Neste artigo técnico, a médica veterinária Auroxochitl Monteiro Pinheiro fala ainda sobre a necessidade do parto assistido
A criação de cavalos é feita de histórias. E qual dentre elas nunca teve uma em que o principal potro neonato daquele ano, ou de algum muito especial em que nasceu, mas não conseguia se manter em pé? Ou ainda que não conseguia mamar, ou a égua não tinha leite?
Sobretudo, histórias como essas são mais comuns do que imaginamos. E a única presença que nos toma é a frustração, pois ali – mais do que grandes sonhos – estão inúmeros fatores de investimentos, tempo, e uma estação de monta fracassada. O que precisamos é tornar cada vez mais esse assunto conhecido e que ele faça parte dentro da nossa rotina no haras.
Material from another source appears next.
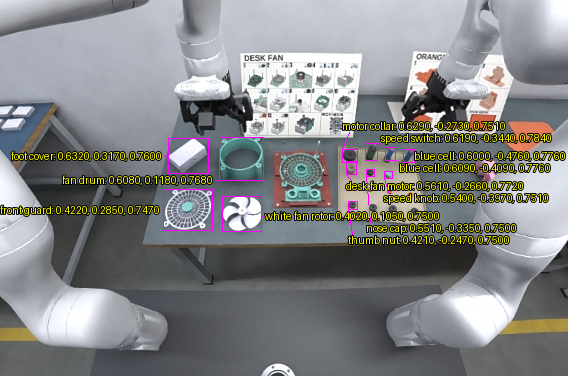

Por isso, a observação é necessária. Prática essa que nos faz aprender com eles, que nos faz entender os passos de como a sábia mãe natureza age. E nos faz tornar parte dela para auxiliar quando necessário.
Observar os lotes dos potros com as suas mães traz muita informação. Como eles são tão dependentes no começo e depois de um tempo só vão na égua mesmo para mamar. Como eles aprendem a ir no cocho tomar água, lamber sal e até brincar por muito tempo.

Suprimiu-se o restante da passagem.